L'assessore Roberto Gambassi, in collegamento con Glasgow, presenterà tra gli altri, Poggibonsi for Future, la zona 30 in via Sangallo, il Pedibus

Ci sarà anche Poggibonsi a Glasgow insieme ai grandi della Terra riuniti per Cop26, a parlare di cambiamenti climatici e sostenibilità ambientale. Alla conferenza delle Nazioni Unite Poggibonsi parlerà venerdì (12 novembre) quando alle 12.30 con collegamento in videoconferenza, l’assessore Roberto Gambassi presenterà le azioni che l’amministrazione comunale, in rete con il territorio, sta adottando sul tema della mobilità sostenibile quale strumento per mitigare i cambiamenti climatici.

Roberto Gambassi

«Partecipare con i nostri progetti e con i nostri obiettivi green a COP26 è per noi un onore ma anche una forte responsabilità verso i nostri cittadini rispetto agli impegni che ci siamo assunti in termini di sostenibilità ambientale e di transizione ecologica», dice l’assessore all’ambiente e alla mobilità Roberto Gambassi.
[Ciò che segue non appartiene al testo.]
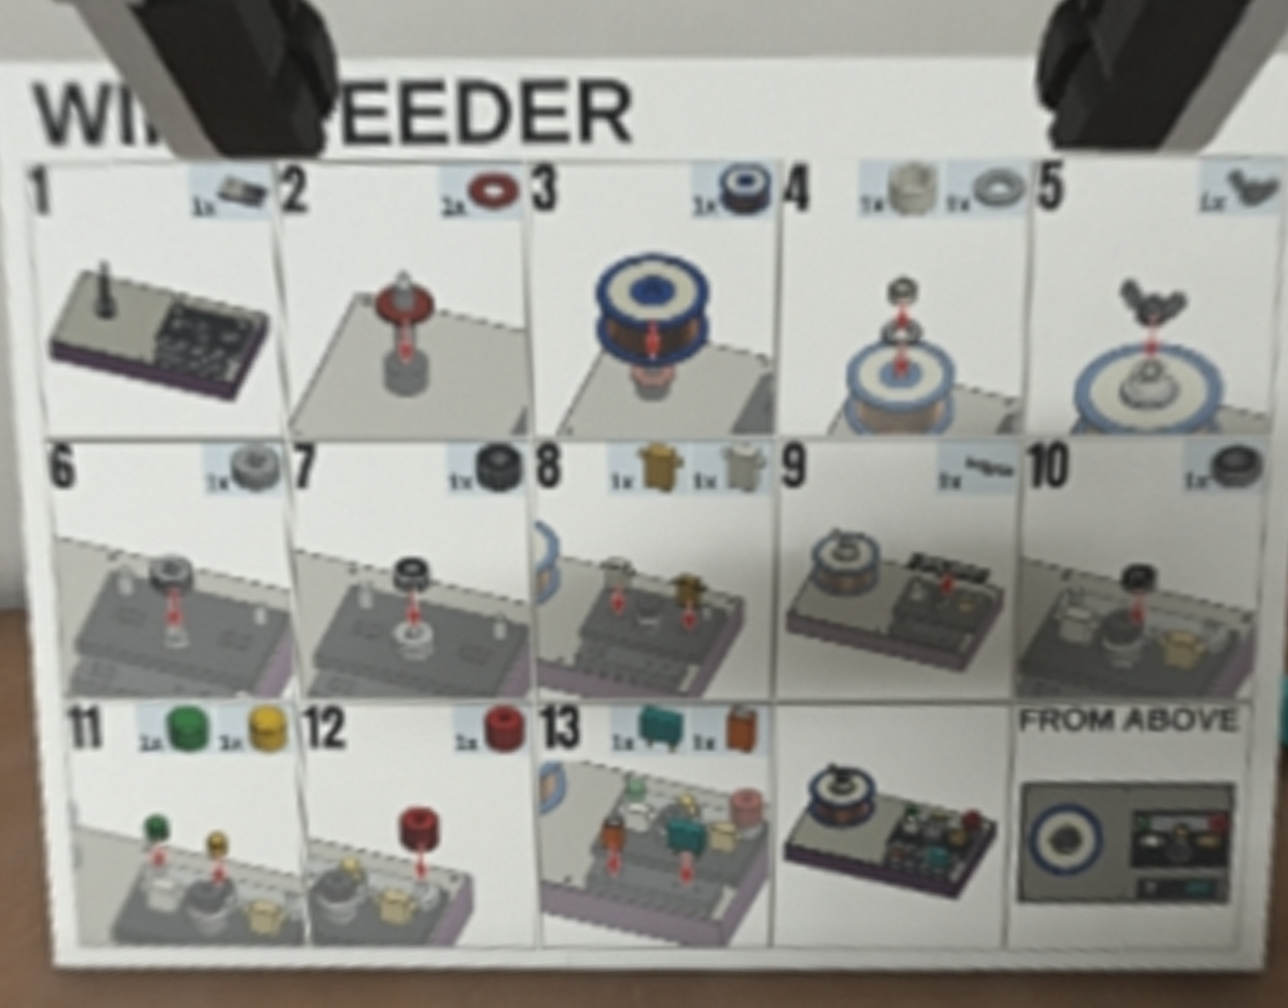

«Questa sfida globale coinvolge direttamente le singole comunità e ogni singola persona – dice Gambassi –  Poggibonsi sta promuovendo una progettualità importante in tal senso, che si articola in temi e azioni, come l’efficientamento della pubblica illuminazione, Poggibonsi for Future, la zona 30 in via Sangallo, il Pedibus ma anche il percorso che prosegue nell’ambito del Contratto di Fiume con sei Comuni della Valdelsa per una pista ciclopedonale sull’argine dell’Elsa Elsa».

«Alla conferenza di Glasgow – prosegue l’assessore – il mio intervento si integrerà con quello dedicato al masterplan sulla mobilità dolce della nostra provincia di Siena e a quello dedicato al bus elettrico che collegherà la città metropolitana di Firenze a Poggibonsi e al Chianti. In sinergia con queste azioni parlerò del progetto di Poggibonsi per collegare le piste ciclabili esistenti all’interno della città, nate spontaneamente, in una rete organica ad uso cittadino e turistico per implementarne l’uso non solo per il tempo libero ma anche per gli spostamenti casa-scuola-lavoro».

«Altro step sarà quello di collegare i percorsi interni della città al sistema di mobilità sostenibile che si dirama dal territorio in tutte le direzioni, con la potenzialità di fungere da punto di partenza di ogni percorso e interesse turistico-commerciale-industriale».  

«Questo il nostro progetto – dice Gambassi – C’è grande attenzione a quello che sta accadendo a Glasgow consapevoli, tutti, che il cambiamento climatico è diventato una priorità globale e che ognuno di noi è chiamato a fare la propria parte per tutelare i giovani e le generazioni future. L’obiettivo è migliorare la qualità della vita dei cittadini con buone pratiche che si possono sedimentare e sviluppare. In questo ognuno di noi può fare qualcosa direttamente ed è questa azione di responsabilità che siamo chiamati a promuovere».